Дамы, сидевшие в нескладном зале, напоминавшем гармошку-трёхрядку, не в силах пренебречь всепоглощающим зрелищем, интуитивно подтянули свисающие бретельки отяжелённых бюстгальтеров, на выданных им матушкой-природой выжималках.  Они боязливо оглядываясь кто назад на  Сегодня в Великий Пост, когда и ходики на стене голодные ходят, Даника Шницеля – этого Прометея последних денег краденого столового серебра, который уламывал Спичку так что ветки трещали, нельзя было оторвать от обильно смазанных сальными метафорами новелл Амброзия Садюги, признанного в Ростове-на-Дону и Семипалатинске-во-лбу. Прослеживая  сюжетную линию и зная востроносенькую Муру всего наполовину (на верхнюю её половину), Даник, порядком настрадамившийся от наполеоновского комплекса, наотрез (кажется бостоновый, но не вальсовый) отказывался носить треуголку императора, дабы не быть уличённым в кулуарах и пивных барах в модном синдроме Бермудского треугольника. Покачивающимся из стороны в сторону железобетонным голосом, он сделал этому субтильному созданию, Муре, дерзкое конструктивное предложение насчёт совместного проживания с предварительным посещением ресторана, пока на его губе колосятся пышные усы. Разве мог он, торговец целебными отравами, знать, что в 2005 году мегеристая Мурка, не могла расстаться с детдомовскими замашками с той поры как начала припадать на обе щиколотки (несмотря на усиленный подножный корм) и объявила свои прелести непроходимым заповедником коллекционных запонок. Этому суповому набору из костей, который три сезона посещал соревнования борцов в поисках романа с ковёрным со счастливым концом, необходима ёмкость, чтобы набраться терпения. Не помешает и смена жизни, включая гардероб, подумал Шницель, не то она зачахнет у него на корню, и тогда ему придётся разорвать с нею ненавязчивое кроше взаимоотношений  на кусочки и проглотить их для конспирации.

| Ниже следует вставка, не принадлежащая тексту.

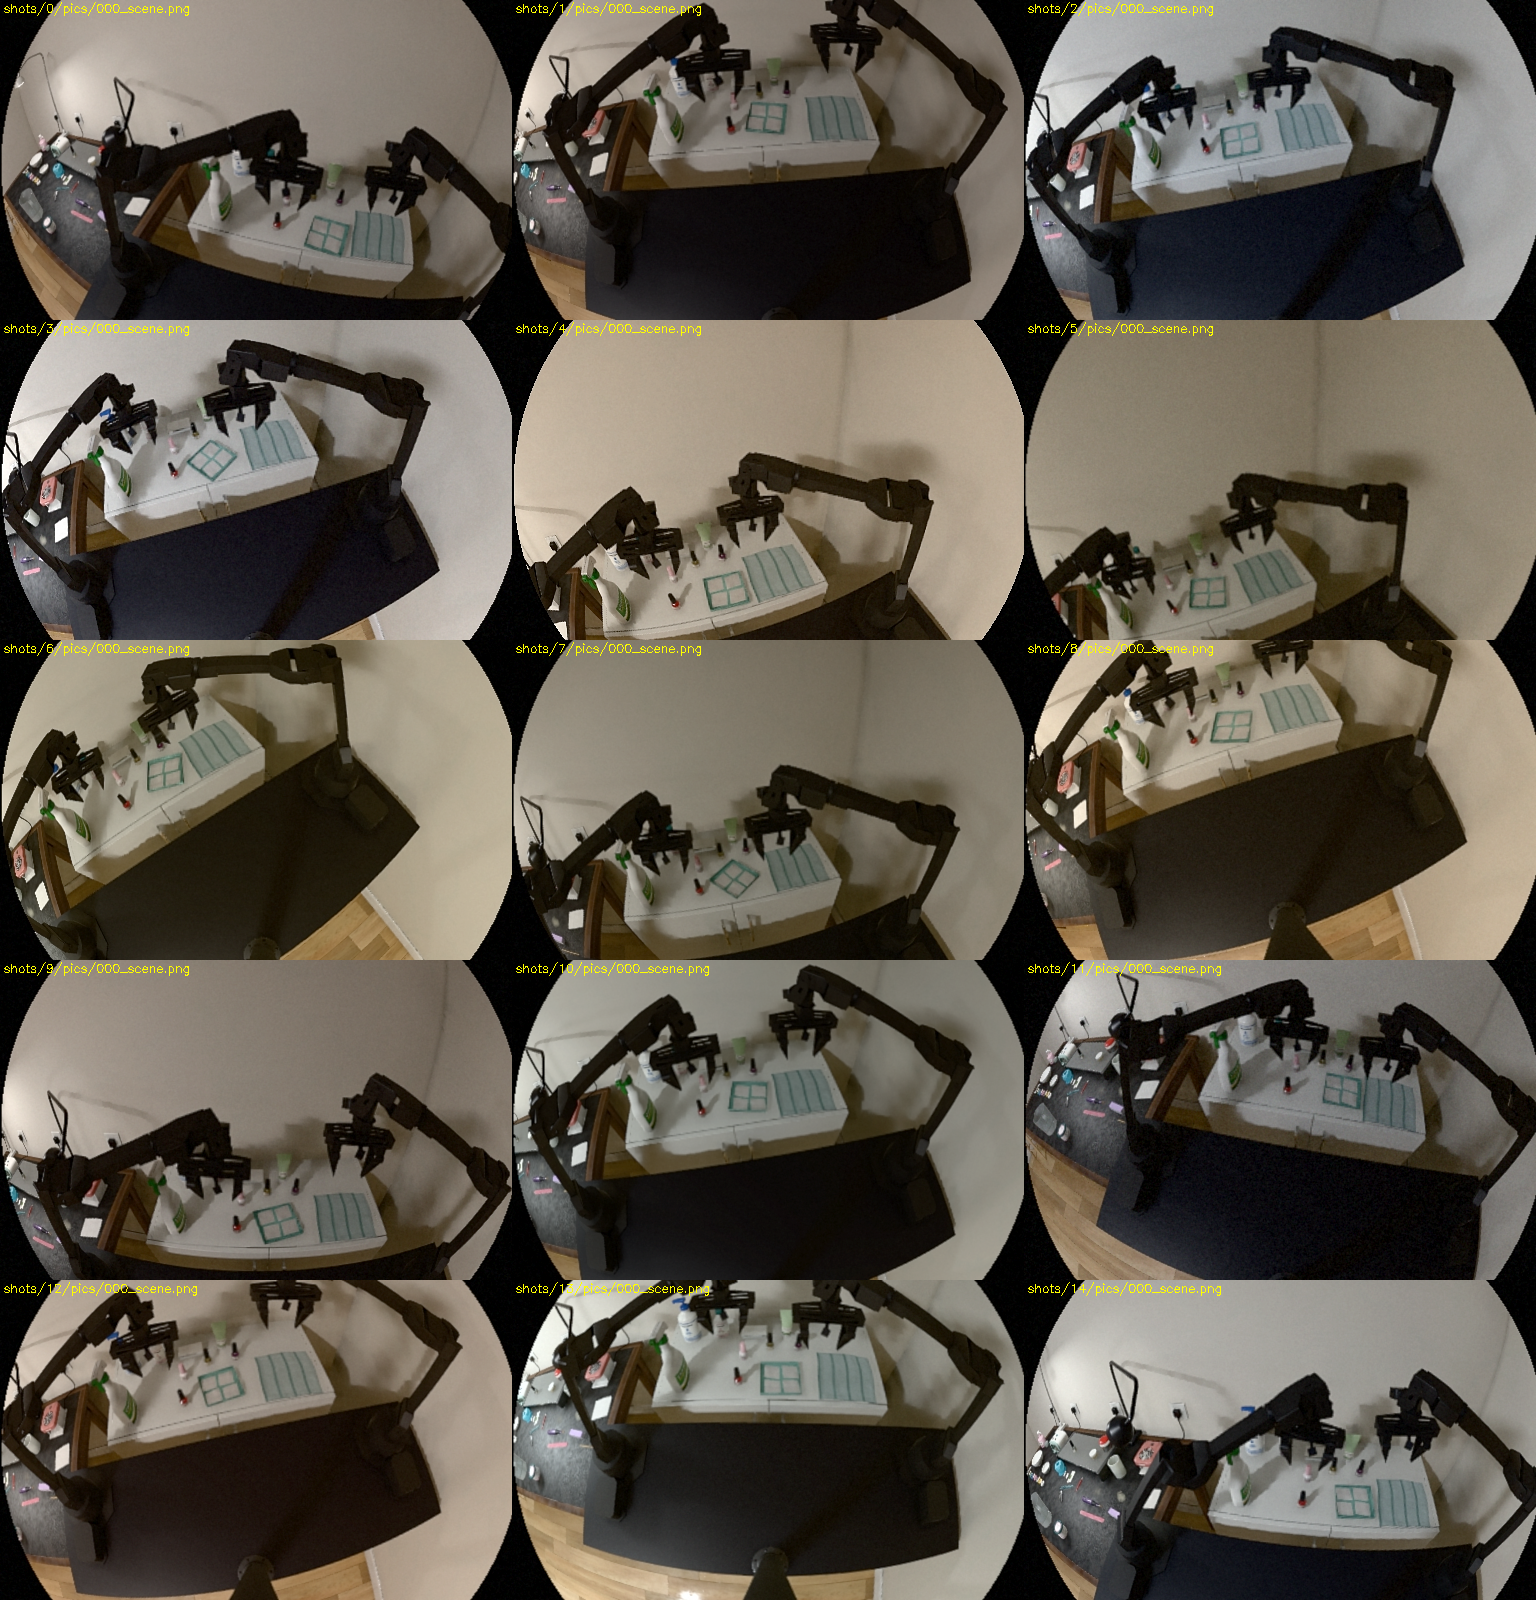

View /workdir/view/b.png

Для специалиста по разбегу, но не заступника по прыжкам Даника Шницеля Мурочка Спичка была непоправимым (по весу) небесным созданием, не подозревающим, что её яростный поклонник нажил себе увесистую грыжу и немалое состояние на подъёме и падении Уолл-стритских провокакций. Поэтому ничего удивительного не усматривалось в Мурочкином желании подвергнуть себя, не сминающуюся в любых жизненных ситуациях, второму мнению в руках неутомимого Даника. За несколько часов плодотворных бесед в кругах змеиных колец, в создании которых Шницель выказал себя большим мастаком, Мурочка успела разобраться в сильных и слабых сторонах Даникова характера, что сделало её его последовательной поклонницей и профаном.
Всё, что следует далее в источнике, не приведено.